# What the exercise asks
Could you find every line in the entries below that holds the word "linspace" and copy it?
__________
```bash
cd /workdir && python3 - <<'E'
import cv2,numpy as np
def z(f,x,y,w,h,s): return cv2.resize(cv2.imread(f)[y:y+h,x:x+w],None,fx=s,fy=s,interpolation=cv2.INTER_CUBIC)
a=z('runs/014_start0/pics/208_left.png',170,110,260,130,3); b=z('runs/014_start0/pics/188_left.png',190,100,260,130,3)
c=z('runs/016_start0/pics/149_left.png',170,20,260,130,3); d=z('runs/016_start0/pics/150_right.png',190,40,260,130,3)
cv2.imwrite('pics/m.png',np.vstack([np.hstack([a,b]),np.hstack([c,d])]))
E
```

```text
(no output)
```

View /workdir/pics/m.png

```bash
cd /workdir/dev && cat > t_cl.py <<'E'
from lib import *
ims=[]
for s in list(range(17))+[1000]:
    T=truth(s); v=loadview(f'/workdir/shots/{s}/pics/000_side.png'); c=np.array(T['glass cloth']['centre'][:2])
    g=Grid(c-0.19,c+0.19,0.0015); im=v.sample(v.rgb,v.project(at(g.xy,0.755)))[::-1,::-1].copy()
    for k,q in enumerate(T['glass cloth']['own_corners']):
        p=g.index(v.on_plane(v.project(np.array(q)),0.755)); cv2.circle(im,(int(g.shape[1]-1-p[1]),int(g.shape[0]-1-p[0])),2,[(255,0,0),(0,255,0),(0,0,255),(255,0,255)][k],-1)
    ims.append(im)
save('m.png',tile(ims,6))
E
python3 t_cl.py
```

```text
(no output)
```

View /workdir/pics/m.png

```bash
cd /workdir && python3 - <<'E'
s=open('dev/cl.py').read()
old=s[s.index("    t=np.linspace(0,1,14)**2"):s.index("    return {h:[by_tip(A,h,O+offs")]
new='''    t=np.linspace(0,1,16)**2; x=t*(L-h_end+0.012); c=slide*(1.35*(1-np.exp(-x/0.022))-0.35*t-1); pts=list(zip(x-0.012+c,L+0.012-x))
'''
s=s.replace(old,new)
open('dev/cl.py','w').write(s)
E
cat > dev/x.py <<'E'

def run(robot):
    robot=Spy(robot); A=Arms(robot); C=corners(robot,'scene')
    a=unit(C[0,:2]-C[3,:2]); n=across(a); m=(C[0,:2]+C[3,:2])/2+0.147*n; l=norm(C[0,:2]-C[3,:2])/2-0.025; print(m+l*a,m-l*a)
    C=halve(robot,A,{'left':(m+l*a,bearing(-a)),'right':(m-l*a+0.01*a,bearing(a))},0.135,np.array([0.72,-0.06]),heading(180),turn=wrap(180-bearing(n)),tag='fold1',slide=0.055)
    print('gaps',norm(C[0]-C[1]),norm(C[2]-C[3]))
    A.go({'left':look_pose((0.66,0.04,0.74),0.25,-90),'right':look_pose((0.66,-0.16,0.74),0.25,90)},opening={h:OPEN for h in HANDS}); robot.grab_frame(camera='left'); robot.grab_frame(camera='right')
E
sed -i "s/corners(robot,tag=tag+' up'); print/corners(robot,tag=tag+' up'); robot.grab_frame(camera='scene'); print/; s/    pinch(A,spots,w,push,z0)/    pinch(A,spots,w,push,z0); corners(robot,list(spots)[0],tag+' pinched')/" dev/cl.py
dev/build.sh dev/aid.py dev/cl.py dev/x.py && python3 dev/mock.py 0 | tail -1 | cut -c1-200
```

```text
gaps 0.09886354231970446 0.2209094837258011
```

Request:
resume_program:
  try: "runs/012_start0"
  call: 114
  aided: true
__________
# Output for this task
old=s[s.index("    t=np.linspace(0,1,14)**2"):s.index("    return {h:[by_tip(A,h,O+offs")]
new='''    t=np.linspace(0,1,16)**2; x=t*(L-h_end+0.012); c=slide*(1.35*(1-np.exp(-x/0.022))-0.35*t-1); pts=list(zip(x-0.012+c,L+0.012-x))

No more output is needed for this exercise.